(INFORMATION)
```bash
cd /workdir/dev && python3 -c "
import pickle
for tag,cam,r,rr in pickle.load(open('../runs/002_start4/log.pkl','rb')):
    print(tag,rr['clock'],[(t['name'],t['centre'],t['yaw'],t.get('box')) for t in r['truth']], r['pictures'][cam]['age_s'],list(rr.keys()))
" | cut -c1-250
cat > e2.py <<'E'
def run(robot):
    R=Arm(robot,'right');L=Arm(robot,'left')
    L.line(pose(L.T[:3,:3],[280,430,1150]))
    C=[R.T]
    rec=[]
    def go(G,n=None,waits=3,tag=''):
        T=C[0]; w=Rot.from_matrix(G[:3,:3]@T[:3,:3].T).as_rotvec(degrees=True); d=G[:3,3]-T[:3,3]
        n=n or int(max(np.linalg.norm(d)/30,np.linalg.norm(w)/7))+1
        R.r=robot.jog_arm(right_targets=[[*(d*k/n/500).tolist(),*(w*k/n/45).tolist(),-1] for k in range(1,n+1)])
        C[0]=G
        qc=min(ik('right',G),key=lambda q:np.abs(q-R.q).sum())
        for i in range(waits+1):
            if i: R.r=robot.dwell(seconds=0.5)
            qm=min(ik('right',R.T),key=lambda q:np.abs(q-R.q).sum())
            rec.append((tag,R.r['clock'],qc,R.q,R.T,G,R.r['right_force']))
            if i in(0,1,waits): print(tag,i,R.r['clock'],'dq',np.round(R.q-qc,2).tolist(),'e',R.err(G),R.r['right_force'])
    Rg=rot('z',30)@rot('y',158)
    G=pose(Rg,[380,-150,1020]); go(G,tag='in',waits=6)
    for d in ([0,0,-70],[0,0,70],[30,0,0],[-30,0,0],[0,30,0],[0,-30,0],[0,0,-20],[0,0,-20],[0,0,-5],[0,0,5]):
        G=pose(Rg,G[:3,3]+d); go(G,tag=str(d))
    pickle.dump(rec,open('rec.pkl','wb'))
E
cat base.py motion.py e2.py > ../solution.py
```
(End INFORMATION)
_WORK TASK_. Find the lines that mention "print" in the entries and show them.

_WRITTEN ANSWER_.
    print(tag,rr['clock'],[(t['name'],t['centre'],t['yaw'],t.get('box')) for t in r['truth']], r['pictures'][cam]['age_s'],list(rr.keys()))
            if i in(0,1,waits): print(tag,i,R.r['clock'],'dq',np.round(R.q-qc,2).tolist(),'e',R.err(G),R.r['right_force'])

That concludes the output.